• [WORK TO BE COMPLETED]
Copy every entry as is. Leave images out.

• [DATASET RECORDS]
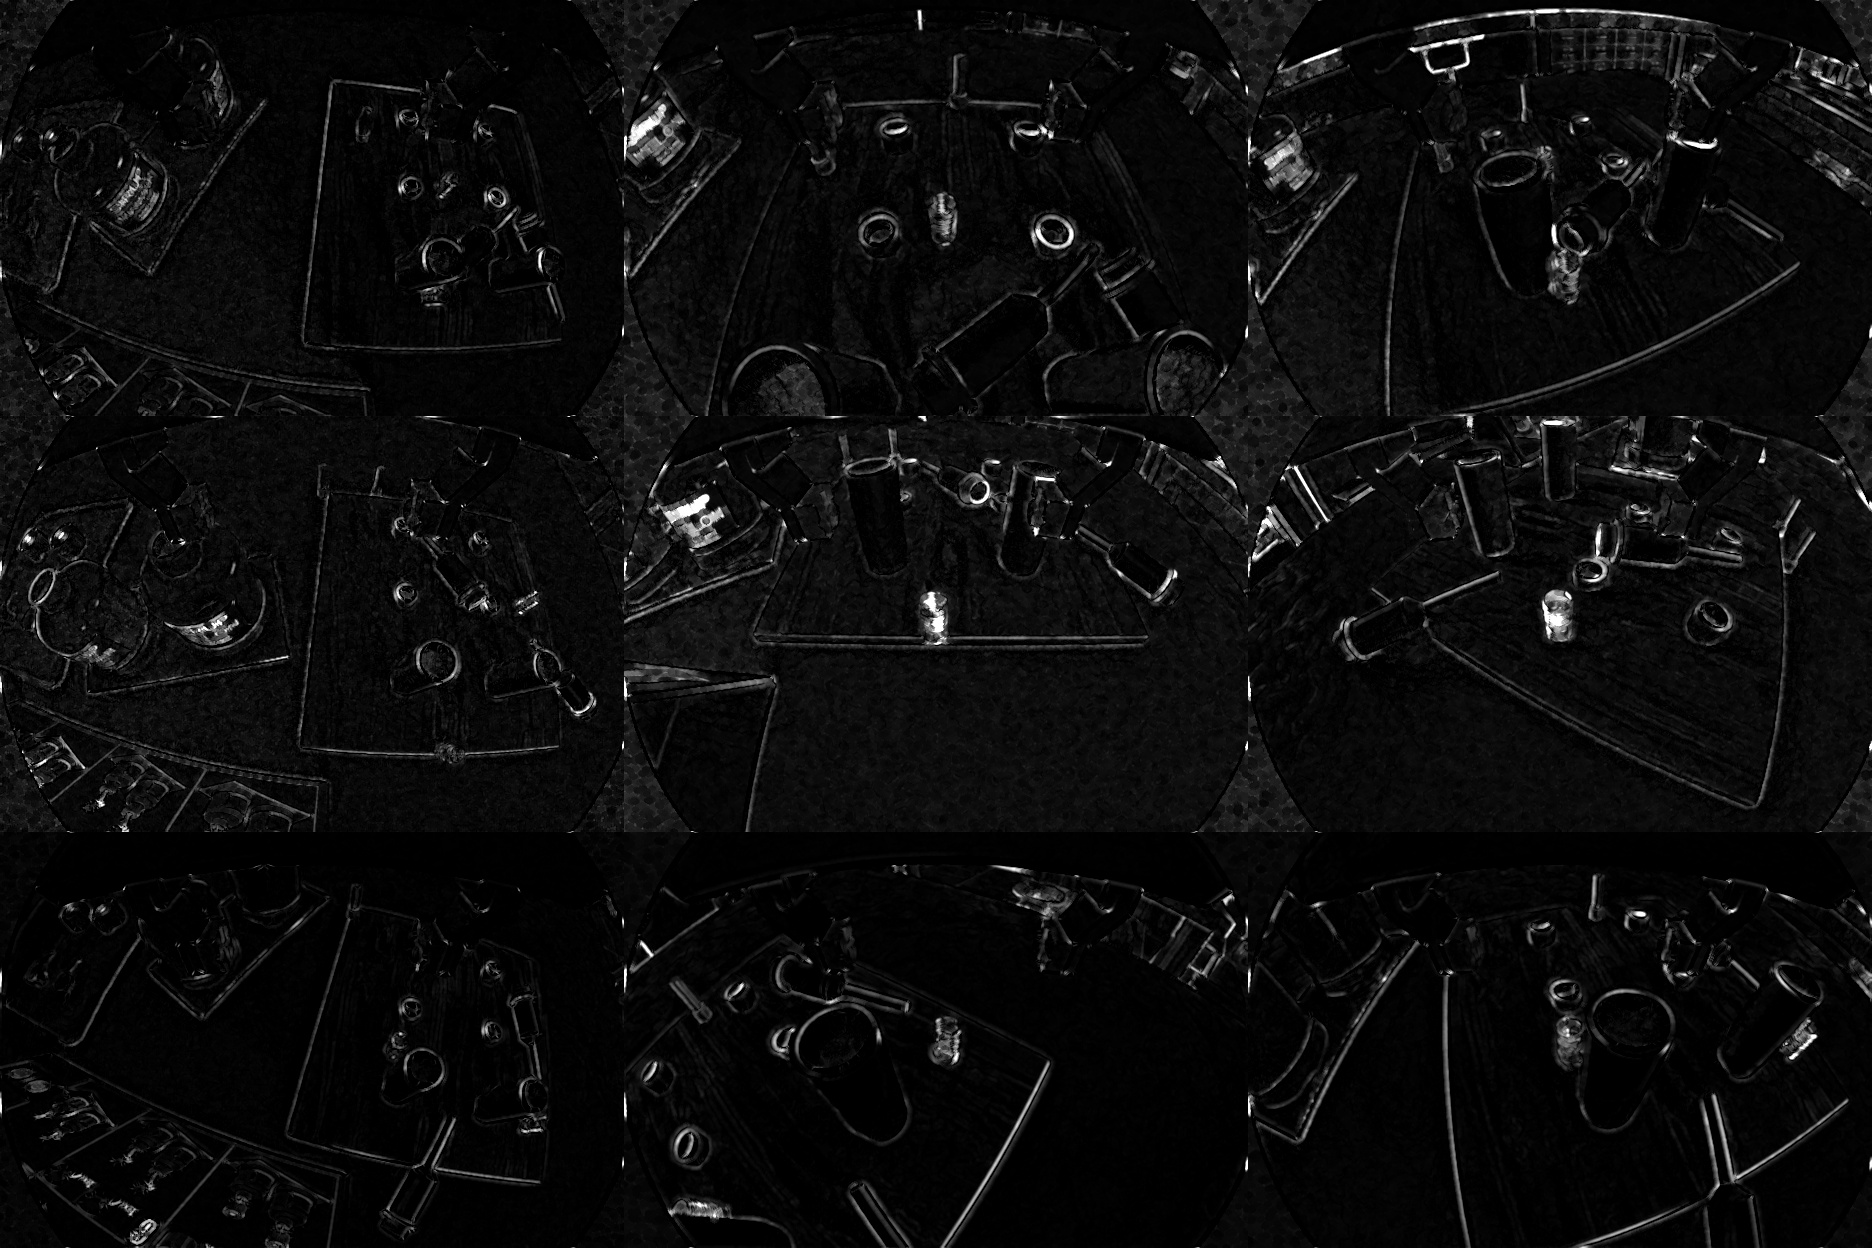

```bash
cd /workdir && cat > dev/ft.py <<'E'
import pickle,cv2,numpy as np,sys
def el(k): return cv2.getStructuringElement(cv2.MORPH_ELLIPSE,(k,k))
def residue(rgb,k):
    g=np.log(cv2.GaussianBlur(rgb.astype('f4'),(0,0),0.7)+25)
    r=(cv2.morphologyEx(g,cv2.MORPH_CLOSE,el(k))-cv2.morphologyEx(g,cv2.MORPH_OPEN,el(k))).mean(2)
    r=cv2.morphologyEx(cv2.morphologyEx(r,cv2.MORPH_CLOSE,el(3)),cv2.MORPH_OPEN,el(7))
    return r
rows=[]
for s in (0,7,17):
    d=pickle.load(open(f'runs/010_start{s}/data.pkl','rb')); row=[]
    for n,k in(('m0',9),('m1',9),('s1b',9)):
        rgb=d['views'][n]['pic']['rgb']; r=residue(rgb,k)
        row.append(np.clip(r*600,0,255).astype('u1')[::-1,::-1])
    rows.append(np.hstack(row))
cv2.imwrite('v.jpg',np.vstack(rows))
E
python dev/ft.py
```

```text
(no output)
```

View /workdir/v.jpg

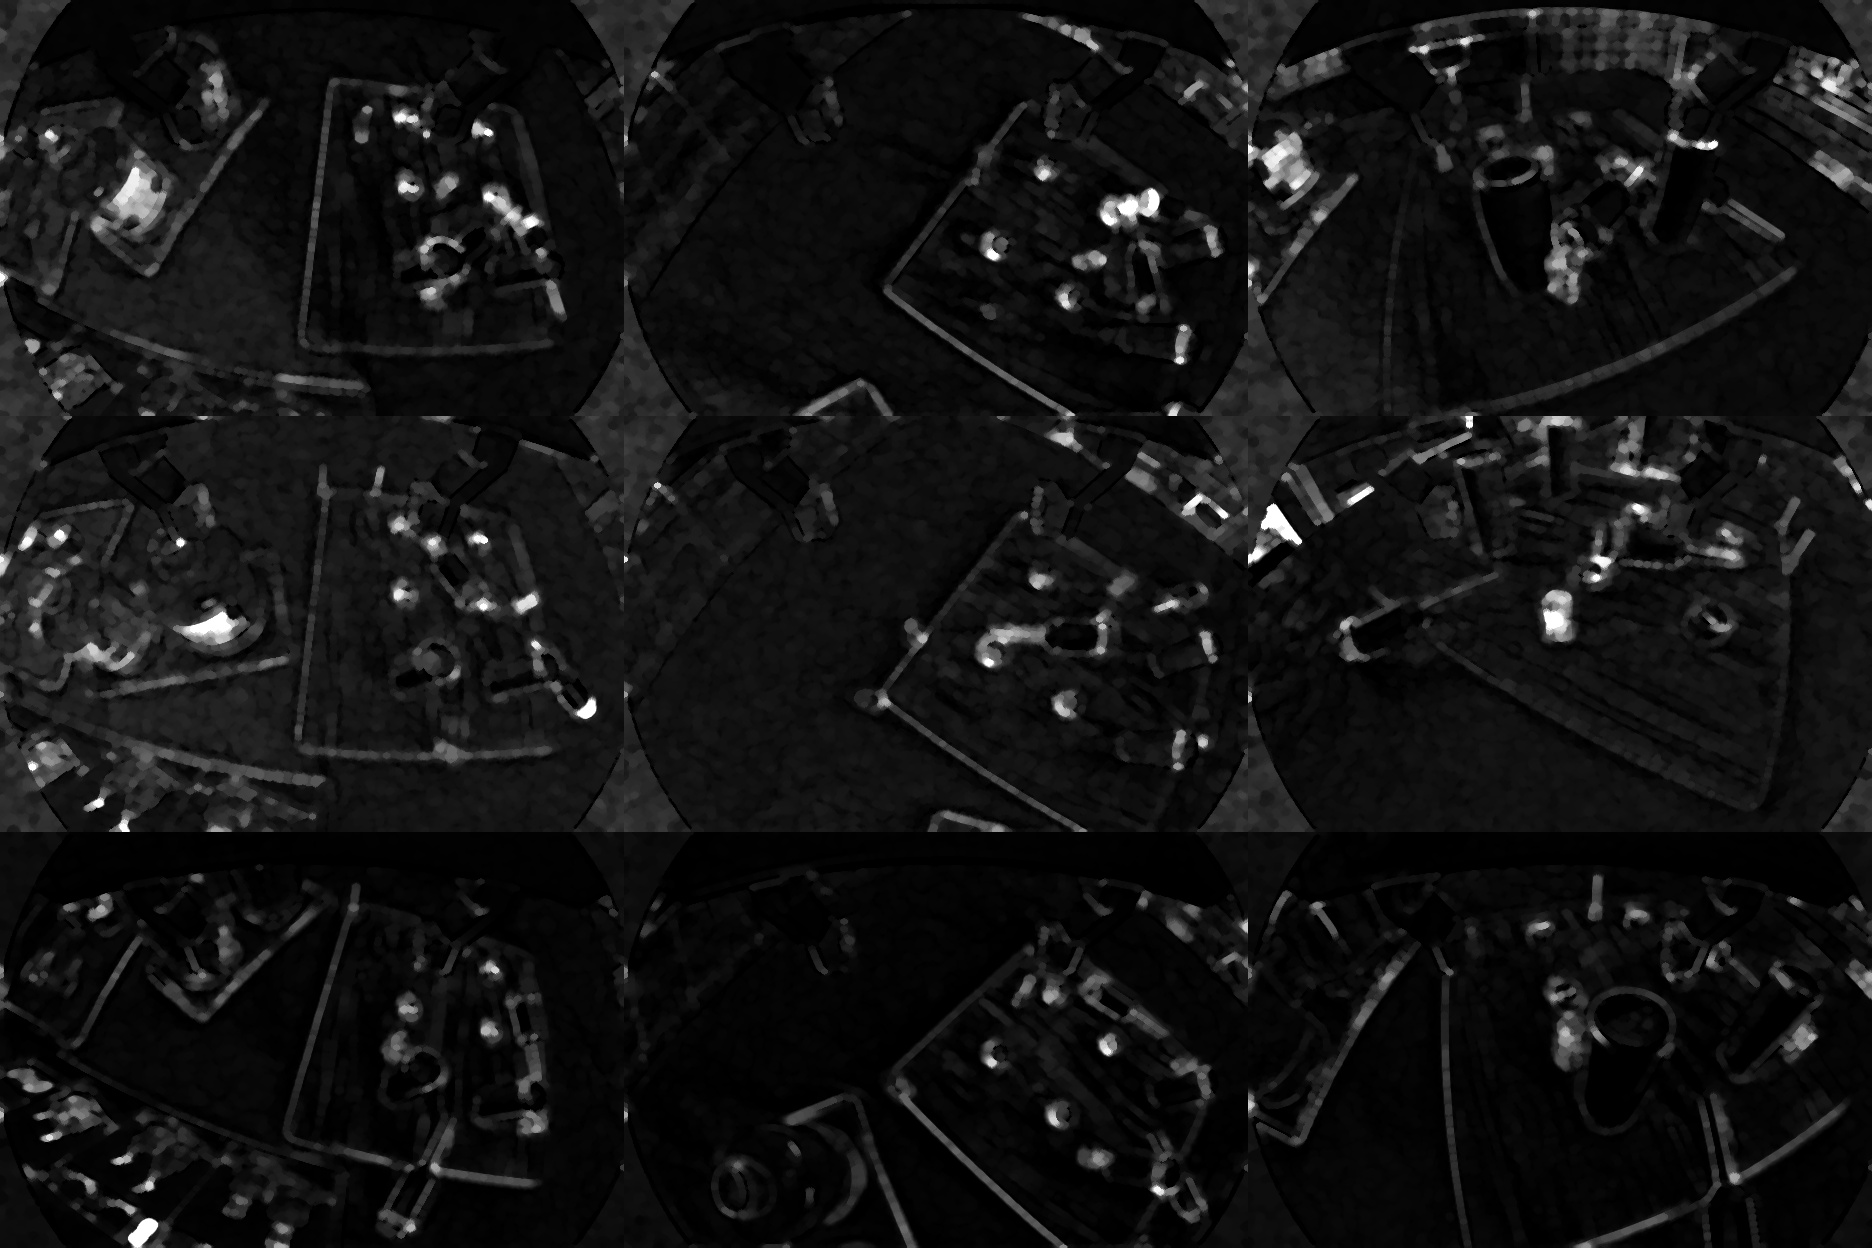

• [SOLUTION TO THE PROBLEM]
```bash
cd /workdir && cat > dev/ft.py <<'E'
import pickle,cv2,numpy as np,sys
def el(k): return cv2.getStructuringElement(cv2.MORPH_ELLIPSE,(k,k))
def residue(rgb,k):
    g=np.log(cv2.GaussianBlur(rgb.astype('f4'),(0,0),0.7)+25)
    r=(cv2.morphologyEx(g,cv2.MORPH_CLOSE,el(k))-cv2.morphologyEx(g,cv2.MORPH_OPEN,el(k))).mean(2)
    r=cv2.morphologyEx(cv2.morphologyEx(r,cv2.MORPH_CLOSE,el(3)),cv2.MORPH_OPEN,el(7))
    return r
rows=[]
for s in (0,7,17):
    d=pickle.load(open(f'runs/010_start{s}/data.pkl','rb')); row=[]
    for n,k in(('m0',9),('m1',9),('s1b',9)):
        rgb=d['views'][n]['pic']['rgb']; r=residue(rgb,k)
        row.append(np.clip(r*600,0,255).astype('u1')[::-1,::-1])
    rows.append(np.hstack(row))
cv2.imwrite('v.jpg',np.vstack(rows))
E
python dev/ft.py
```

```text
(no output)
```

View /workdir/v.jpg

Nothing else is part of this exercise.